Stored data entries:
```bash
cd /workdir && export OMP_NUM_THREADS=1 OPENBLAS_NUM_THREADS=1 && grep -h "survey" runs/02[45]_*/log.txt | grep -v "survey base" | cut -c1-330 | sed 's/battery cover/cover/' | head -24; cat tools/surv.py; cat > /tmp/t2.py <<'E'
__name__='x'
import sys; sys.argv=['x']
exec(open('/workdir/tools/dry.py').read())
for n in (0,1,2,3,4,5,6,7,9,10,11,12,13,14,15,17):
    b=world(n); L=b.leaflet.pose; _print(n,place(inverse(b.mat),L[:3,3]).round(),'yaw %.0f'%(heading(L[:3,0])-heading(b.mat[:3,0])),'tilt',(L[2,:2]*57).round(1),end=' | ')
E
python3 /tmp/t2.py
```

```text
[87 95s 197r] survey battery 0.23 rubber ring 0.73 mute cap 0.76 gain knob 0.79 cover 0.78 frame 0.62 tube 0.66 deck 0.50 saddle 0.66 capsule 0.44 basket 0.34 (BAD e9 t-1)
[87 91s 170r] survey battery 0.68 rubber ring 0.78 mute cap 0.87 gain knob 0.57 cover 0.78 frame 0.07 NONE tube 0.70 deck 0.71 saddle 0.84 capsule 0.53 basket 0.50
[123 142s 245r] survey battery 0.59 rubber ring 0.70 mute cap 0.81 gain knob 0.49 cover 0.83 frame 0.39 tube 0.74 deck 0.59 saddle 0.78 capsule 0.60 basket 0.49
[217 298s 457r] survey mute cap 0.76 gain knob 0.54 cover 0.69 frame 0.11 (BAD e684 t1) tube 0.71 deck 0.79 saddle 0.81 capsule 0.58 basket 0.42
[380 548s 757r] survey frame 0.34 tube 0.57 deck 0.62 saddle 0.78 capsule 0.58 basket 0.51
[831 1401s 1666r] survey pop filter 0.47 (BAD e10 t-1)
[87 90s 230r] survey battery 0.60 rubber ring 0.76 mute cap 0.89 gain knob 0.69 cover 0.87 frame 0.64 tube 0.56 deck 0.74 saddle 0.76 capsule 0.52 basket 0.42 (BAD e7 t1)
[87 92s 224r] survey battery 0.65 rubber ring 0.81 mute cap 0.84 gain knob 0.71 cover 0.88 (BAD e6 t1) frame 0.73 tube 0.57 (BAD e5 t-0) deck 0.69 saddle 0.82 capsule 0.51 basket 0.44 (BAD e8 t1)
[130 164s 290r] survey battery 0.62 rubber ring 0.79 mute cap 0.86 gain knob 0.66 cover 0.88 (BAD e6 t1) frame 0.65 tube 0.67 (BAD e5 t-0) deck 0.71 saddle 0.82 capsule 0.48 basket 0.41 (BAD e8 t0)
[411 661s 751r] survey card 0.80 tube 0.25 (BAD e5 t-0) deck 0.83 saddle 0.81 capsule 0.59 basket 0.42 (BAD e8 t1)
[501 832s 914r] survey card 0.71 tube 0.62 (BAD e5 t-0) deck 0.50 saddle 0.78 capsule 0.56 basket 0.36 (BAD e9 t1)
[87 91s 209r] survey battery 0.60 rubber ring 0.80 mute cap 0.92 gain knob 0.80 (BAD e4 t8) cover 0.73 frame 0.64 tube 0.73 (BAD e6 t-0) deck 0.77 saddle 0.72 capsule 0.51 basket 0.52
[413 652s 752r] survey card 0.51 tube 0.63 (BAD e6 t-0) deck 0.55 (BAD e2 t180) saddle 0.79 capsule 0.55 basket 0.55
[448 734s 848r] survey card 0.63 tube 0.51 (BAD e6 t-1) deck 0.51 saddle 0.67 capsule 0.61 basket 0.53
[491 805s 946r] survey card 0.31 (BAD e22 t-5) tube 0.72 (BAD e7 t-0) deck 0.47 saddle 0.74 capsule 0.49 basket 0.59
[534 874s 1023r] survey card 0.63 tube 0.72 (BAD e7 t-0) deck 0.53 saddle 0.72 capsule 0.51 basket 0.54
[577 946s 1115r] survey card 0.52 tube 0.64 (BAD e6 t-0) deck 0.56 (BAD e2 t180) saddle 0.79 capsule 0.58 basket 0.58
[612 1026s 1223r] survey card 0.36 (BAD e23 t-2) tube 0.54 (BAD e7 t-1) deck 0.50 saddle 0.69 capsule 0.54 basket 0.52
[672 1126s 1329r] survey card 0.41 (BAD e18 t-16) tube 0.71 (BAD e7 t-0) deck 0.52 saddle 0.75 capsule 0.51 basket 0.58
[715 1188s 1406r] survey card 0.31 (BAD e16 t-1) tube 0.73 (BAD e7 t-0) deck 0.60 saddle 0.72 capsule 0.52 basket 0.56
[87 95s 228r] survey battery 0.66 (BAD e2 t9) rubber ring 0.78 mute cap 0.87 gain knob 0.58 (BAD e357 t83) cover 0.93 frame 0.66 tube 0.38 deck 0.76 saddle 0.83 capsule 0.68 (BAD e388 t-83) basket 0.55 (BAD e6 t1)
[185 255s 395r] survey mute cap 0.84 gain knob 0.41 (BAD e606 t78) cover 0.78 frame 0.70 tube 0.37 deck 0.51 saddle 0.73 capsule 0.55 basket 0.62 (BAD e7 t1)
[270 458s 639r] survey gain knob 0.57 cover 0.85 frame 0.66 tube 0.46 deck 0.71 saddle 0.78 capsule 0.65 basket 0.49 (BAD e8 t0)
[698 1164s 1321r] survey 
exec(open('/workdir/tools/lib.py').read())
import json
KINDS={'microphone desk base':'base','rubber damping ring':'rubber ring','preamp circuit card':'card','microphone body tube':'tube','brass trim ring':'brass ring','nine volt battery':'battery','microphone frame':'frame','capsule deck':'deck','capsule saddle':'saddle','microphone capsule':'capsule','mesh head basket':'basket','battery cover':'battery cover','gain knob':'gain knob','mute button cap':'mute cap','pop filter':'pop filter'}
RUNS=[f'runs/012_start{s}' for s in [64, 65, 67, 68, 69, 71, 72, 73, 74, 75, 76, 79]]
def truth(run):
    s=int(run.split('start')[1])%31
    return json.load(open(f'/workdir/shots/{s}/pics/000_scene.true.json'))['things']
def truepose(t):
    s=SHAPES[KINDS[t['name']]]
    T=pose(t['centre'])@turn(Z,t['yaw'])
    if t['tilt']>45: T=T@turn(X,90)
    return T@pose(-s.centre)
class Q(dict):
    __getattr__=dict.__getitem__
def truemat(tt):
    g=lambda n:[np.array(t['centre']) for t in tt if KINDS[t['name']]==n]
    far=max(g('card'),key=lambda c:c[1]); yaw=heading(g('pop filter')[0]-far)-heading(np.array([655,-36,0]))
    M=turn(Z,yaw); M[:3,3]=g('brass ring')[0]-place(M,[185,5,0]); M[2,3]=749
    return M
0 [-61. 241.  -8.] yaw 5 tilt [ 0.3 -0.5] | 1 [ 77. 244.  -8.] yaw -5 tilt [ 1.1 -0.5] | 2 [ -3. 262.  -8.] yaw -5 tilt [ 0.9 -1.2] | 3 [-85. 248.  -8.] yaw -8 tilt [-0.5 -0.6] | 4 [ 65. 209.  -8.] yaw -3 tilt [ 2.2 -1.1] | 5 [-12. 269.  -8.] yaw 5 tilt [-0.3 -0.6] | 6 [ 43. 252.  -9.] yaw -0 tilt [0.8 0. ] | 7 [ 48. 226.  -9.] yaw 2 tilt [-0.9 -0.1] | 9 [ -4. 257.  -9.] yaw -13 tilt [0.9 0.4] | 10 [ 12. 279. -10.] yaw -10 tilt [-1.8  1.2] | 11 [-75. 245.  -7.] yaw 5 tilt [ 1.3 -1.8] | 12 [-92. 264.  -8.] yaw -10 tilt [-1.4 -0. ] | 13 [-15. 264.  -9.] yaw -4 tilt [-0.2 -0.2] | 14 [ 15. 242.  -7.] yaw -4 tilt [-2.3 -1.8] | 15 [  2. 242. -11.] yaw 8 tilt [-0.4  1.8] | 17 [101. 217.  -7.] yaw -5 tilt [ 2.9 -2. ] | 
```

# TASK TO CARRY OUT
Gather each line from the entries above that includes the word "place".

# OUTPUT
    b=world(n); L=b.leaflet.pose; _print(n,place(inverse(b.mat),L[:3,3]).round(),'yaw %.0f'%(heading(L[:3,0])-heading(b.mat[:3,0])),'tilt',(L[2,:2]*57).round(1),end=' | ')
    M=turn(Z,yaw); M[:3,3]=g('brass ring')[0]-place(M,[185,5,0]); M[2,3]=749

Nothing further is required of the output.